A Grande Muralha Verde
Em 2050, o percentual da população que viverá nas cidades será de quase 70%. Grande parte desse crescimento ocorrerá na África e na Ásia. Consciente disso e do papel insubstituível da segunda natureza – aquela que permanece nas cidades – para o bem-estar das pessoas e a estabilidade ambiental do planeta, a FAO juntamente com seus parceiros apresentou em setembro de 2019 o projeto Great Green Wall para as cidades .

O projeto propõe uma extensão natural da Grande Muralha Verde do Saara e do Sahel para impedir o avanço do deserto e combater as mudanças climáticas.

A iniciativa envolverá a criação de áreas verdes urbanas em territórios conquistados pelo asfalto e concreto nas principais cidades da África e da Ásia. Pretende-se apoiar pelo menos três cidades de cada um dos 30 países destes continentes localizados nesta imensa faixa de terra afetada pelas monções e altamente ameaçada climaticamente.

Até 2030, este projeto ambicioso terá ajudado as cidades a criar 500.000 hectares de novas florestas urbanas e restaurar ou manter cerca de 300.000 hectares de florestas naturais existentes dentro e ao redor das cidades do Sahel e da Ásia Central.

Não se trata de construir parques, mas pequenos resquícios de florestas naturais, às vezes em pequenos fragmentos do território. Como micro-reservas da natureza, elas fornecerão serviços ecossistêmicos e ajudarão a equilibrar o desejo de conexão com a biodiversidade que os cidadãos têm.

Um coração arborizado para as cidades
Esses grandes projetos contam com a árvore como elemento básico. A importância das árvores para as cidades é enorme . Eles ajudam a regular os microclimas urbanos , filtram a poluição do ar, fornecem sombra, absorvem CO₂ e ajudam a prevenir inundações repentinas e temperaturas extremas.

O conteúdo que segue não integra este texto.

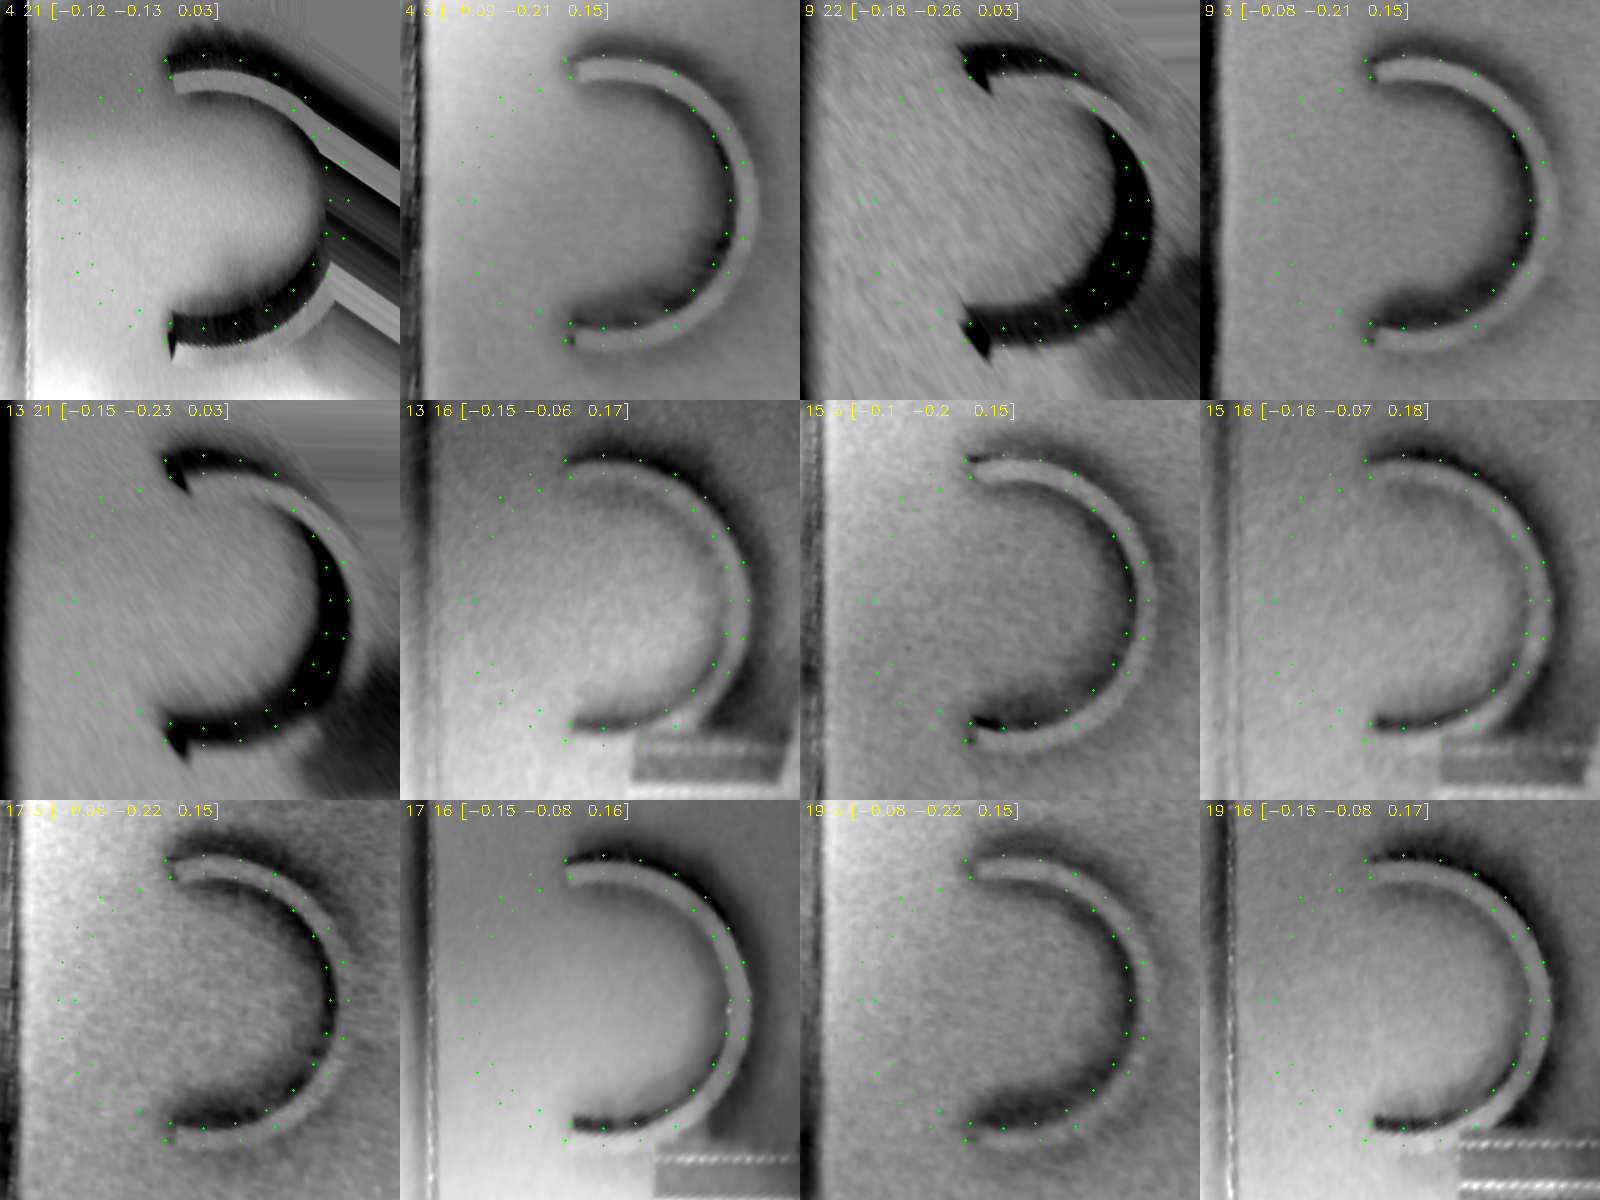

Cidades como Madrid estão constantemente a reinventar-se e procuram cada vez mais soluções verdes pela sua configuração e dinâmica insanas. Um exemplo é o recente projeto Bosque Metropolitano , que Madrid pretende implementar nos próximos anos após o lançamento de um atraente convite à apresentação de propostas .

O foco principal de florestas metropolitanas como a planejada para Madri é aproveitar ao máximo a periferia verde que circunda as cidades. Cintos verdes, anéis e conectores. A ideia é boa, lógica e prática. Mas o desafio não está aí, mas no coração da cidade, bem no epicentro da poluição e do asfalto e bem onde vive a grande maioria da população.

O desafio, no momento, dificilmente tem propostas corajosas além das impressionantes florestas verticais ou das florestas em miniatura do professor japonês Miyawaki. São contribuições brilhantes, mas pontuais, para um problema de saúde global.